The eponymous Seeker of the Twisted Taverns

As mentioned in my Aberrant Reflections Review a good Hex Feature has:

  • Interesting magic items

  • Memorable NPCs

  • Naturally incentivize players to revisit

  • The players prescence breaks the stalemate or equilibrium

  • Unique monsters to delineate territory

Review Over — This will be on the test

At the back of the book is a list of five NPCs players could use if they wish as Pre-Generated characters to explore the Twisted Taverns. Four is more likely as the Seeker seems to be ‘above it all’ who is an A+ NPC that surely will have your players fall in love. These NPCs are interesting enough in that they could appear in almost any setting and still have a chance of stealing the show. It is nice to have these NPCs listed as always being able to appear. When your players roll up somewhere, they can bump into someone again and build a relationship with the game world.

Each location has their own NPCs but they tend to fall into two groups: Quest Enablers or Wallpaper. Wallpaper is nice if you need something for the players look at as local flavour but they lack any dimension to hook or enthrall your players if examined closely. The Quest Enablers are pretty cool, as they have to be if they’re going to incentivize your players interacting with them but there are no nifty vignettes for a supplement meant to give character to your local watering hole.

What these locales are are dungeons by chronology. A typical dungeon has encounters relating to the players spatially, as in as they move into the next room you spring the spiders on them. With the Twisted Taverns, your players will be completing tasks for the Quest Enablers, who will then give out the next quest in the quest chain. It feels like a computer RPG of old like Knights of the Old Republic or Mass Effect or some other Space Opera RPG of “Now that you’ve done that good work, here’s the next quest in my quest chain”. Many of the these locations feel like ‘neutral ground’, which will incentive players to return but unfortunately at the cost of weak Calls to Action for your players to respond to.

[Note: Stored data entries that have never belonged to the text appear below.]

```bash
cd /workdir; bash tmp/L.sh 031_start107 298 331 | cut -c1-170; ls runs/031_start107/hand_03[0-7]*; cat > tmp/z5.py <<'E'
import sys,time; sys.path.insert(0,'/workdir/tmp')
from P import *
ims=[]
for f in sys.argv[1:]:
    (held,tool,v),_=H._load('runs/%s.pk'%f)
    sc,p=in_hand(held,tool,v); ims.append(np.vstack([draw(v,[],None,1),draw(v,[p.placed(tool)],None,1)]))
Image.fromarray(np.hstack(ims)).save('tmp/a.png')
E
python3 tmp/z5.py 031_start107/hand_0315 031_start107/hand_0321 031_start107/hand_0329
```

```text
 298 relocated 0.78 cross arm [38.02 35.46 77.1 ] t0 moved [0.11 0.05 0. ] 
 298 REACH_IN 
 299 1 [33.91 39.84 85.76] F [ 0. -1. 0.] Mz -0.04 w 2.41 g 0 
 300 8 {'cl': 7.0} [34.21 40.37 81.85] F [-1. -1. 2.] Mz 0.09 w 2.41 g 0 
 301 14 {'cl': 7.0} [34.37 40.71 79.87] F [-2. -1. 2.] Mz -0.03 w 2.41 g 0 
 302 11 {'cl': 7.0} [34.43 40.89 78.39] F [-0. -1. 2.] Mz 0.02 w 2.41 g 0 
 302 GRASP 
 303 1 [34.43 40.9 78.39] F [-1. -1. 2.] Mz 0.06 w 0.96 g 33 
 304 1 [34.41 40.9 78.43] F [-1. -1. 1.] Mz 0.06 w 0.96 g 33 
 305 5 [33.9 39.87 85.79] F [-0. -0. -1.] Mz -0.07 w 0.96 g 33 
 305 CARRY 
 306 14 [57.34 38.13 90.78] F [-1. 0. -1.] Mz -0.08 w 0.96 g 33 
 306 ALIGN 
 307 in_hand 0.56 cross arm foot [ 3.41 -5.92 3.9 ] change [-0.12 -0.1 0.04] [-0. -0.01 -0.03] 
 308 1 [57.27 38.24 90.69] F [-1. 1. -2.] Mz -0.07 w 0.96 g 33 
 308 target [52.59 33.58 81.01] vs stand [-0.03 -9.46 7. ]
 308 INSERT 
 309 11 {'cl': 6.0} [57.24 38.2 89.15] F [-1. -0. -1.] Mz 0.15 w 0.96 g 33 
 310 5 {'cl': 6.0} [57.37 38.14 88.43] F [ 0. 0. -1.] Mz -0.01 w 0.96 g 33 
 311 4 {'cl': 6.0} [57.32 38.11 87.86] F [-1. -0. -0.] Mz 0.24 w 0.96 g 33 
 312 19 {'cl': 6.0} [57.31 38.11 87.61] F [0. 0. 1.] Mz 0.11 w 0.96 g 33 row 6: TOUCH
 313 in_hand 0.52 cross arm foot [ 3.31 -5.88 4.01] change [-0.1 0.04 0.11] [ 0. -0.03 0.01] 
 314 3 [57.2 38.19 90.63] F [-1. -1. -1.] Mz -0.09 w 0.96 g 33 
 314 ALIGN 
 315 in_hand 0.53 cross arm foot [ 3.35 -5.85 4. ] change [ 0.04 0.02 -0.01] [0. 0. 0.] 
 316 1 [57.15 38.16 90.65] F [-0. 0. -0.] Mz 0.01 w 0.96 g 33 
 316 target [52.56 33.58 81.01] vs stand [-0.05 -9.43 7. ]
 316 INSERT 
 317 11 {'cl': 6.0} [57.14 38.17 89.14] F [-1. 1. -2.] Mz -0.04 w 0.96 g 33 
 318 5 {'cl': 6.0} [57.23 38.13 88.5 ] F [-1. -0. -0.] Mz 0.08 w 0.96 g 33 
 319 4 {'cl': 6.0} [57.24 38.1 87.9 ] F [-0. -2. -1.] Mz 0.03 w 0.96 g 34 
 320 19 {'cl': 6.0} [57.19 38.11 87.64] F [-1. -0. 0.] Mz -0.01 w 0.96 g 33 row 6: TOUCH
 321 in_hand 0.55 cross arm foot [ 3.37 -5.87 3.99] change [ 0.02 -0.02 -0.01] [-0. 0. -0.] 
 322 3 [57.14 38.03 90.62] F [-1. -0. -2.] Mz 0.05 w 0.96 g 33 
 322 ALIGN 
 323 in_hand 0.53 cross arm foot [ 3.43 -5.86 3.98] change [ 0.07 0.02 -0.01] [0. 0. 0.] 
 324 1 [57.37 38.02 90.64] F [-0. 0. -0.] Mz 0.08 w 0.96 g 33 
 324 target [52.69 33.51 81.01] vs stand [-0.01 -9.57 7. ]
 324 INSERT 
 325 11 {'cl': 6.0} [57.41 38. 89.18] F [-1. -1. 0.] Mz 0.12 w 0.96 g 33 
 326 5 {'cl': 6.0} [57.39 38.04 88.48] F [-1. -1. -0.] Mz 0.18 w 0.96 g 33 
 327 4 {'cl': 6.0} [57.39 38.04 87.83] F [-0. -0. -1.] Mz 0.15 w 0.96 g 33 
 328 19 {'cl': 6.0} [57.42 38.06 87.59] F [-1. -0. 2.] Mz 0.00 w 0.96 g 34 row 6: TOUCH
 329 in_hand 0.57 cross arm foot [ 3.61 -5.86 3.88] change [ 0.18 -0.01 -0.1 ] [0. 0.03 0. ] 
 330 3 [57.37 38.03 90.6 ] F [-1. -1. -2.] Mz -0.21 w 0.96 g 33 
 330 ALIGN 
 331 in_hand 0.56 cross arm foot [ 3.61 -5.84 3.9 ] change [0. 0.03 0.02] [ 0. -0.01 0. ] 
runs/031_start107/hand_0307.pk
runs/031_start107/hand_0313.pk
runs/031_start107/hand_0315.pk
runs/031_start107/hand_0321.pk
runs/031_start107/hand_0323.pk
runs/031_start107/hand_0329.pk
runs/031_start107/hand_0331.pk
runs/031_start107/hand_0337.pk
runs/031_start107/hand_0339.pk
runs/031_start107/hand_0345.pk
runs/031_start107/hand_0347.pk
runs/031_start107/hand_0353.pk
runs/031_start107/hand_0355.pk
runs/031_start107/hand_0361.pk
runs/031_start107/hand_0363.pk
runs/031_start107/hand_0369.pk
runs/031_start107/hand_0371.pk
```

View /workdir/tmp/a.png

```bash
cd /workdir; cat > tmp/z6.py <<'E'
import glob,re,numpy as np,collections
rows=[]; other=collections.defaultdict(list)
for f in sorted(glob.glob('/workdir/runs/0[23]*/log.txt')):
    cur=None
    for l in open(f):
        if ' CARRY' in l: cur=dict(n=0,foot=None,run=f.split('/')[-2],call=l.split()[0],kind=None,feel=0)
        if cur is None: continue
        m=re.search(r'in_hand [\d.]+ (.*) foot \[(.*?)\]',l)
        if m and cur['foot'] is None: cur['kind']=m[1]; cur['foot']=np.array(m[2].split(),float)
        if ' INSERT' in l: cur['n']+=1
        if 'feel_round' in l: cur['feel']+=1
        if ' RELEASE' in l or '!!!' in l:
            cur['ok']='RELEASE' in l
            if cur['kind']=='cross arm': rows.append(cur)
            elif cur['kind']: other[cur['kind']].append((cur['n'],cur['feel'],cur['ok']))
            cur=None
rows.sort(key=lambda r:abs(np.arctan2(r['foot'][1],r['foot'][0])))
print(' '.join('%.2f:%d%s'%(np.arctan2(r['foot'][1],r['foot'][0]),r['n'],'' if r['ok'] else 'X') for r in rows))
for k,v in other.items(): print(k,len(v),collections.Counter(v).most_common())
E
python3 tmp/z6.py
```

I understand that safe spaces should exist in the game world, but they should be when the characters are at home doing Downtime. Not while the adventurers are supposed to be out adventuring.

These Shoes are too Comfy to Go a-Walkin’

Another casualty of the decision to make the taverns neutral ground, is failing the requirement of making a Hex Feature populate appropriate monsters to delineate territory. The Dreamscape, as an example, has the highest chance of having patrons and players come to blows but with it being outside of space-time, it won’t affect your game world which is half of the fun. Most of the monsters are listed in the SRD, with medicore bouncers being the creatures unique to it but they don’t do anything too interesting.

Many of the inns are almost too fantastical which bars them from being poured into your game. My praise for Warmachine’s generic setting means that they’re very easy to put in a nook or cranny of your game. It is why I use the boar boys known as the Farrow as a Faction in my game. An immediate example is one of the inns being located under the sea. Adventurers rarely go under the sea because it sucks the fun out of why people play Dungeons and Dragons: Power Fantasy. So unless your players have bought in into pirate swashbuckling and all of its potential dangers, that is a location that is hard to use.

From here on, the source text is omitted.